When a top TV writer turns to off-Broadway

After a decade, Chuck Ranberg watches his play come to life

What's the latest challenge for a writer who has enjoyed success penning comedic scripts for TV's award-winning "Frasier?" In Chuck Ranberg's case, he looked to the theater.

Mr. Ranberg's "End of the World Party," currently running off-Broadway, successfully manages to combine a heartfelt story with a torrent of laughs.

Although this is Ranberg's first play, his writing took him in another direction a decade ago. Together with his writing partner, Anne Flett, he landed a spot on the writing team for the TV series "Kate & Allie." The pair met while studying film and television at the University of California at Santa Cruz.

"We both had office jobs at Lorimar [Entertainment in Los Angeles]. I was in post-production, and Anne was in publicity. We wrote a 'spec' script for 'Kate & Allie' when the show was brand new, and a friend of ours, a writer at Lorimar who took us under his wing, offered to send it to [TV comedy writer] Bill Persky. And some months later, out of the blue, he called."

Being hired meant moving to New York, where the comedy was being produced, and Persky was in charge. Working with him "was miraculous," Ranberg says. Persky's television writing credentials include such comedy classics as "Your Show of Shows," "That Girl," and "The Dick Van Dyke Show."

After three seasons with "Kate & Allie," Ranberg and Flett returned to Los Angeles, and soon after, were part of another team that created a contemporary classic, NBC's "Frasier." That work yielded five Emmy Awards for the writers. Ranberg currently serves as a consultant on the CBS comedy series "Becker."

"I had given up ever seeing [my] play presented until Matthew Lombardo came along," Ranberg says. The theater director expressed interest in doing a version in Los Angeles, which led to subsequent productions in Los Angeles and Houston. Its current incarnation, at the 47th Street Theater, opened in early November.

The story traces a summer in the lives of five gay men who share a house on New York's Fire Island each year. "I started writing it around 1989," the writer says. "A lot of the feelings and emotions and events come from that time. And I've been tinkering with it over the years."

"The truth is, there are aspects of me in all these characters," Ranberg says. "We all went through a really crazy phase, he says, adding that "you outgrow it and realize that it's self-destructive."

Seeking out, and failing at, relationships is the common thread that weaves together the lives of the major characters in "End of the World Party." But however serious and touching the life stories in the play are, they are tempered with large doses of humor.

Ranberg's comedy-writing talents have matured over the years into one of the most acclaimed careers in contemporary television. He credits the brilliant ensemble that created the original "I Love Lucy" series in the early '50s, which included Bob Carroll, Madelyn Pugh, and Jess Oppenheimer, with "inventing the [situation comedy] form. It hasn't changed as much as you might think from what they did. However, today, writing staffs are huge by comparison. On a show like 'Frasier,' you'll typically have 10 or 12 writers."

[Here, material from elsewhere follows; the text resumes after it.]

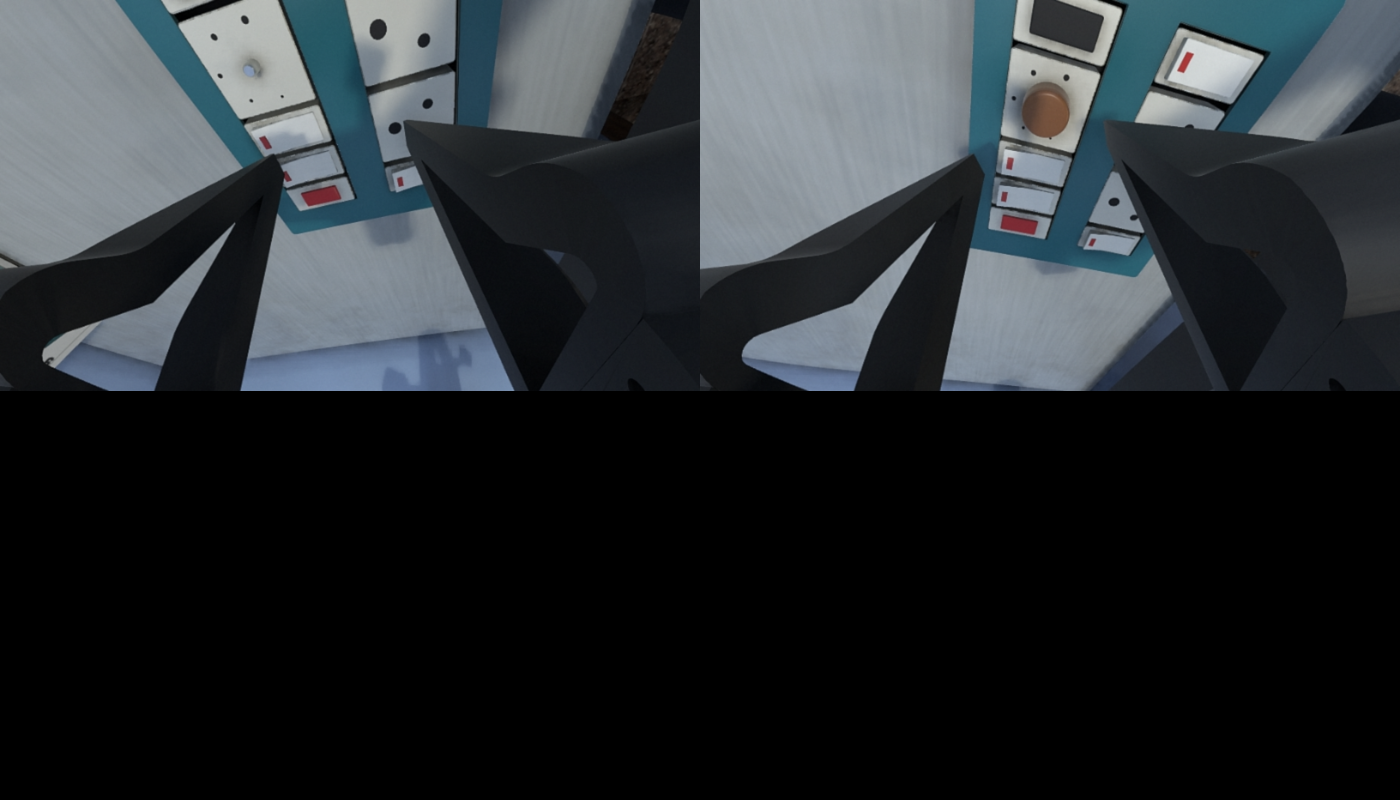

He's learned how "a play is different. It was very freeing, creatively, not being restricted to the format of television, which is very strict. And it's a little more terrifying. If a TV show flops, a whole team of writers shares the blame. With a play, it's just you."

But the play hasn't flopped, and he hopes to adapt it into a film. He and Flett are also fielding a few development deals with Paramount Television for new series ideas. Relating what he has learned from the theater to the world of TV, he observes:

"It amazes me, after my experience with this play, that in television, where the stakes are so high, and so much money is devoted to it, that there isn't more time given to the development process, like in theater, where you might take a year to develop a script, and have some readings before you decide on a final cast."

Ranberg was part of the team that generated the failed sitcom "Encore! Encore!" which starred Nathan Lane and Joan Plowright on NBC a few seasons back. It's an example of a show that, he says, "had to go on the air even though it wasn't ready, because of all the deals that were in place. It was impossible, after a certain point, to say 'this isn't right, let's postpone.' Despite all best intentions, it just wasn't ready."

Asked if offers to write feature films have come along, based on the television success, he says, "a little bit. But generally not to write something original. Feature producers look to TV writers to do a 'pass-through' to add one-liners."

As for future theater projects, he concedes, "I'm not sure there will be [any]. The theater world moves so slowly. This one took such a long time to come together. I took the time to get it right because it's very personal to me. I might try another play if the right subject comes to me. But this really moved me, and I had to write about it."